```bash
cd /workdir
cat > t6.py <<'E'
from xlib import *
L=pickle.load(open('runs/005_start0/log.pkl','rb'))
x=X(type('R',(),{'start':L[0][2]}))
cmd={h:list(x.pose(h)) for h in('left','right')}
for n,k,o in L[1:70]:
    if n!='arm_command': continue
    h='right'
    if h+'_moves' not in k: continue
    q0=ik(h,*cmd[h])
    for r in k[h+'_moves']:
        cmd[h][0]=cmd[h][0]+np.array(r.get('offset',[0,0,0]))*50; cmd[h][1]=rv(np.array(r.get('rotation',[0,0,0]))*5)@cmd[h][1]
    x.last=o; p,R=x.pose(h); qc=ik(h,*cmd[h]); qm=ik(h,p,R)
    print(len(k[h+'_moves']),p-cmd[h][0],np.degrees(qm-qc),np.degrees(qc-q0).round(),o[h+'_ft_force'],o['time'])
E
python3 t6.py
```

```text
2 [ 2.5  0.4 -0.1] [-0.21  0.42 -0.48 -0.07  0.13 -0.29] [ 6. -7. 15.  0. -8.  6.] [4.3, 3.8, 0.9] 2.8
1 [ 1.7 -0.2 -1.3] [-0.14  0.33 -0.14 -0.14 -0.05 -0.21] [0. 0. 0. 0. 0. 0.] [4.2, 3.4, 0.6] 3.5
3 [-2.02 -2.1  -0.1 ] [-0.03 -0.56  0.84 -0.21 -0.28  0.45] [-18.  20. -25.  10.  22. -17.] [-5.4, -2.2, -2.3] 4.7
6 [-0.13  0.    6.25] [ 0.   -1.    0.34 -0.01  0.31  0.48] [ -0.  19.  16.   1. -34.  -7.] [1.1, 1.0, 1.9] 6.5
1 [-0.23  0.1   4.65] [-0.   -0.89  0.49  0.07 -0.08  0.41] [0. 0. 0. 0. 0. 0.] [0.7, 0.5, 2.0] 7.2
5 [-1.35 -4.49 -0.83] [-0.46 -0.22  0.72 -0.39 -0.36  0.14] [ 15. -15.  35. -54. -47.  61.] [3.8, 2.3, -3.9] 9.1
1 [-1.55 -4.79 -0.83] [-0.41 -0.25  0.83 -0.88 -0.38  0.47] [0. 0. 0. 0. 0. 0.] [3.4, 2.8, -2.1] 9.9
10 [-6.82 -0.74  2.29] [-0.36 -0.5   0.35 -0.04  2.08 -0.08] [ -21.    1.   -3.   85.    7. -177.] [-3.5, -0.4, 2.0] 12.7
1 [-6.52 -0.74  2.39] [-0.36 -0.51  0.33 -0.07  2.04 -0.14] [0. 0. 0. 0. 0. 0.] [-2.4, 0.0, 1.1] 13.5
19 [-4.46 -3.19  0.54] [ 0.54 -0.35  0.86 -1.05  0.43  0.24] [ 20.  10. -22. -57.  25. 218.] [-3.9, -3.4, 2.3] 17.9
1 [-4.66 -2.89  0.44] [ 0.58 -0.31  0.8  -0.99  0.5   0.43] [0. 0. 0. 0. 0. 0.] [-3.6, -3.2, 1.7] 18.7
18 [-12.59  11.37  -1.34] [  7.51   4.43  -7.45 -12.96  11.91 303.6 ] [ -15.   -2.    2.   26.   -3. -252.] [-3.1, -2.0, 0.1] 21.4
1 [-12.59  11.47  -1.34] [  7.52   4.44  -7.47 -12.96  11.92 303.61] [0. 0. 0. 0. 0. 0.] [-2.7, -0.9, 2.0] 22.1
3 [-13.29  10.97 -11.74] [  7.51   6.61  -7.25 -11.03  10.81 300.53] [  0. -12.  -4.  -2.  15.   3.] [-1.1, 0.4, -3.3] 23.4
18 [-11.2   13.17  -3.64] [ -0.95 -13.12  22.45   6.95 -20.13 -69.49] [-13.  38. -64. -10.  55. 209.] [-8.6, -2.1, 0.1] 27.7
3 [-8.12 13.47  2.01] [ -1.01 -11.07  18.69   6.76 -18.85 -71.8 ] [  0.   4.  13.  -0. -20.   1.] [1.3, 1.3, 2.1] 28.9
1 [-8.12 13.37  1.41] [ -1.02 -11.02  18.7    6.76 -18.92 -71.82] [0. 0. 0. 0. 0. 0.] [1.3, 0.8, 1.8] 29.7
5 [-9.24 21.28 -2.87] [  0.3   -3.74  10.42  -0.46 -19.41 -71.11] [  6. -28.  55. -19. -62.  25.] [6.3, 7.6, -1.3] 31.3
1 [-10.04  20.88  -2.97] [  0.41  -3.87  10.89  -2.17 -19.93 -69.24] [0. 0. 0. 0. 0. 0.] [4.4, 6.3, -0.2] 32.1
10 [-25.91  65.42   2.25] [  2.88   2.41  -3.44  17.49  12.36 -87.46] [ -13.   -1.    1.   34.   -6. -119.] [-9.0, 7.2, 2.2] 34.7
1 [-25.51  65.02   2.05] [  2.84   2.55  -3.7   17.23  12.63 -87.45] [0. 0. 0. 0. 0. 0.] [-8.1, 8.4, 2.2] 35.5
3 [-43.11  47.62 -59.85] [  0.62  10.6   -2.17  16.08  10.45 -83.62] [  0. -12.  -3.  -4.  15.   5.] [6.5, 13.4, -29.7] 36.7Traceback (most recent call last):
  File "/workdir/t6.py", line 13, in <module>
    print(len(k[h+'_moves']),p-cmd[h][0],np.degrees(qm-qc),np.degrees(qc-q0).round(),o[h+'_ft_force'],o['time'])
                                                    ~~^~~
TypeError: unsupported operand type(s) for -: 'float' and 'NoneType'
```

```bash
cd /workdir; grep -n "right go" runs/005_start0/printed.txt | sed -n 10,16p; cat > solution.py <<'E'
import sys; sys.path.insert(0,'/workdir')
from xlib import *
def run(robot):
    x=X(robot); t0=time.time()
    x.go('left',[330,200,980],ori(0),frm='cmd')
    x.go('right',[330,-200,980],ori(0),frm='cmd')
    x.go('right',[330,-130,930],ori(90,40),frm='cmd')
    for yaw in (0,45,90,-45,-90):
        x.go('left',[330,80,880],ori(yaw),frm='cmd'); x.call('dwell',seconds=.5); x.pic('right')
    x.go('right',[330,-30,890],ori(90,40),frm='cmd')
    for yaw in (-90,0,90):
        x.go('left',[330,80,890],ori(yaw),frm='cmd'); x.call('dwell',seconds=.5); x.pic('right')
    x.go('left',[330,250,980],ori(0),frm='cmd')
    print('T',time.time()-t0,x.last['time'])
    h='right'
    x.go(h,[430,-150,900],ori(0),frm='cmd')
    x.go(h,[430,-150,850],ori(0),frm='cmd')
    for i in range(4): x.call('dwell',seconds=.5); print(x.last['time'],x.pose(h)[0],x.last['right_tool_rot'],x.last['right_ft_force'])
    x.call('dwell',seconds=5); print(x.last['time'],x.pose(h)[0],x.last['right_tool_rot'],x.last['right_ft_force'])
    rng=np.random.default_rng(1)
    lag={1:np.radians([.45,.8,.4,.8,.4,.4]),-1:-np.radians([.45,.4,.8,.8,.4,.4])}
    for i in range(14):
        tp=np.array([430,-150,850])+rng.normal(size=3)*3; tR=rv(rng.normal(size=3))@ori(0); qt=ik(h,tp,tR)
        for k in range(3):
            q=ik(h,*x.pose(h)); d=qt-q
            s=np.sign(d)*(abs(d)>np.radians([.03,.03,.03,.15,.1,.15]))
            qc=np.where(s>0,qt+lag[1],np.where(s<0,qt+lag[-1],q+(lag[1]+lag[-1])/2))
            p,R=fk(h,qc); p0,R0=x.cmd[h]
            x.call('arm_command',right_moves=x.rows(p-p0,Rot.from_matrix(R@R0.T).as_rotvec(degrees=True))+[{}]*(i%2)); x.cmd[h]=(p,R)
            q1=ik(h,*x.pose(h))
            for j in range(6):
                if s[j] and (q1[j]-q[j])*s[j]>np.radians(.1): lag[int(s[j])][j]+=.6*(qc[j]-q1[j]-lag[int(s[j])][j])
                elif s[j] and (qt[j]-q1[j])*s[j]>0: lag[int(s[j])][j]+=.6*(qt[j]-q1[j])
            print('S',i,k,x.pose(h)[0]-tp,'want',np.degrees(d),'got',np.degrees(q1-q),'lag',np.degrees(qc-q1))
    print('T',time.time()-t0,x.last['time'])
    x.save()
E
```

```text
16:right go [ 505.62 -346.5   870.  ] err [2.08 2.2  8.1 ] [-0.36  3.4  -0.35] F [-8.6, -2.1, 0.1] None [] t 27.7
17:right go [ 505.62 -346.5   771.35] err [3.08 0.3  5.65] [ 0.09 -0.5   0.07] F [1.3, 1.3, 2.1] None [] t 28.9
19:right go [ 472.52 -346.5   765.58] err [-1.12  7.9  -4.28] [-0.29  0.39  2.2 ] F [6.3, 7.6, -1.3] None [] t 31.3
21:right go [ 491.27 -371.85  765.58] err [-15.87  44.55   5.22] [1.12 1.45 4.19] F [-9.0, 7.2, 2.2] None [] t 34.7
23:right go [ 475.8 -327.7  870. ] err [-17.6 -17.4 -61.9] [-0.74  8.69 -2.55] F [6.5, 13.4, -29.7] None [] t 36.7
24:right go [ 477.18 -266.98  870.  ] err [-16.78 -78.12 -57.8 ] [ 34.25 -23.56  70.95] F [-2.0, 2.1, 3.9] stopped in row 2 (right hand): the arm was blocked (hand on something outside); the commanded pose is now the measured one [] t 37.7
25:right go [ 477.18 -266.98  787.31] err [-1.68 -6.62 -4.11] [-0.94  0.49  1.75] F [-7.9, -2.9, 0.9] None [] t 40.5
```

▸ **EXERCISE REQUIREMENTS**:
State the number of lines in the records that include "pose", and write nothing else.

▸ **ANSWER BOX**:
8